Brexit Time will be published by Cambridge University Press in June.

Election Time


The 2016 referendum result left a yawning accountability gap.

A government which had campaigned for a Remain result was left to implement a vote for the UK to Leave. The Prime Minister which had chosen to hold a referendum resigned, with a new Prime Minister emerging not from a general election but from an internal leadership election within the Conservative Party. The governing party’s manifesto commitment to maintaining the UK within a Single Market has been abandoned by the new Prime Minister in her negotiating objectives for the UK’s post-Brexit relationship with the EU.

Meanwhile, the Parliament that enacted the EU referendum legislation doesn’t know how to hold the government to account for its implementation of the referendum result. Parliamentarians would not themselves, by and large, have voted for Brexit and many – including within the governing party itself – do not support the ‘hard’ Brexit being pursued by the government. MPs find themselves pushed and pulled between the competing forces of their own beliefs, party discipline and the preferences of their constituents.

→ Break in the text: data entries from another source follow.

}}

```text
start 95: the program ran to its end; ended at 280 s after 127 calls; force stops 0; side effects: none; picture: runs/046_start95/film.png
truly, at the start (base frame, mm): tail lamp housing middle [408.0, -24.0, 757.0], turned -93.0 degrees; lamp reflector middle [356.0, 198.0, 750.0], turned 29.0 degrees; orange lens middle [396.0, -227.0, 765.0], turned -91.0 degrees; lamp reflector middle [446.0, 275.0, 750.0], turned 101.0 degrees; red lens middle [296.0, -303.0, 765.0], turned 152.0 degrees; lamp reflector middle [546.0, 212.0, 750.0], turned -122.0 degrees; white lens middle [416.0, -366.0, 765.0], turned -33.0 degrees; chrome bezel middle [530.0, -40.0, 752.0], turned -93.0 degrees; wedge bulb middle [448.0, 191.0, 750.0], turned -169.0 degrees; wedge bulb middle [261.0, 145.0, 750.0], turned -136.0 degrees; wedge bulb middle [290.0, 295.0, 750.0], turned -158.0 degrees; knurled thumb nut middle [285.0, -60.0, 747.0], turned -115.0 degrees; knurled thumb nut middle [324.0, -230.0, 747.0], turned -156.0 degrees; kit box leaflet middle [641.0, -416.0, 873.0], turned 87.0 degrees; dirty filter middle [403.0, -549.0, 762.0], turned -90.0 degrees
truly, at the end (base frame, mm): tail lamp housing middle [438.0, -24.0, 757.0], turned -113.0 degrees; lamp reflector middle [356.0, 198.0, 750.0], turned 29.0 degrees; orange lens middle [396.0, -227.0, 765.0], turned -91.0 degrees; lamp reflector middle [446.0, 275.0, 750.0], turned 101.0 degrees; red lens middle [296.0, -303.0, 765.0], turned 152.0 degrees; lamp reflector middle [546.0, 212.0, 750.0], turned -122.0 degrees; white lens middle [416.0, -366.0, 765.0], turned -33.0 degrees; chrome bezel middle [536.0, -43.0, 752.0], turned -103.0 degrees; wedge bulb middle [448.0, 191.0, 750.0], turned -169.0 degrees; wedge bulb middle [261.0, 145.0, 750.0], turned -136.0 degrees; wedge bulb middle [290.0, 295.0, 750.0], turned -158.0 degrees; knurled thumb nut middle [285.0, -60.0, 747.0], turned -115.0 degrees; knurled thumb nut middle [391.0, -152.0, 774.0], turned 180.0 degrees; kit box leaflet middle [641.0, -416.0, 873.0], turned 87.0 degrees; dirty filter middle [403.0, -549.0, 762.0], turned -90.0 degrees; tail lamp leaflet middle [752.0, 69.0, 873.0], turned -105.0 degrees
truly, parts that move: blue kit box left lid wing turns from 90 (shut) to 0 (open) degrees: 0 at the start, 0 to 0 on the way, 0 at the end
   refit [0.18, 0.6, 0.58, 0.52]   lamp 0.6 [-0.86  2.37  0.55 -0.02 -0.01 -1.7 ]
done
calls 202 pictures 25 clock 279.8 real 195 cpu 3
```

It is time for a new government and a new Parliament. Theresa May has announced her intention to introduce into Parliament a motion that if passed by two-thirds of MPs will allow for an early election on 8 June 2017. It will be a defining election politically and constitutionally.

Politically, for the Conservatives, Theresa May’s hand will be strengthened in Brexit negotiations if she wins a general election. The timing is ideal as no real Brexit negotiations will get underway over the next few months so instead of kicking her heels, the PM is seeking to augment her domestic political position with a view to using that to her advantage once EU negotiations get underway. Importantly, were the Conservatives to increase their majority in the Commons, the PM would also be in a better position at the end of the negotiations knowing that the risk of parliamentary veto would have all but gone away. Election time and Brexit time dovetail very neatly for the Conservatives.

As for the other UK parties, this is the one and only time to seek to either stop Brexit entirely or to try and create a consensus about what sort of Brexit a future Prime Minister should seek. The Liberal Democrats should be the primary beneficiaries of this election in picking up seats from Labour in Remain constituencies like Cambridge which Labour took from the Lib Dems in 2015 and which they stand no chance of retaining in an election in June. The Lib Dems will also hope to repeat their bye-election victory in Richmond by picking up some seats from Conservatives. Nonetheless, unless the Lib Dems are in a position to form a coalition government with other Brexit-opposing parties, it is difficult to see how they can prevent Brexit happening.

It is hard to avoid the conclusion that a June election will be anything but apocalyptic for the Labour Party. It may be the moment when Labour finally rids itself of its failing leadership but it will also come at an enormous price in terms of its future capacity to survive and win elections. Disaffected centre-Left voters will drift towards other parties including the Liberal Democrats.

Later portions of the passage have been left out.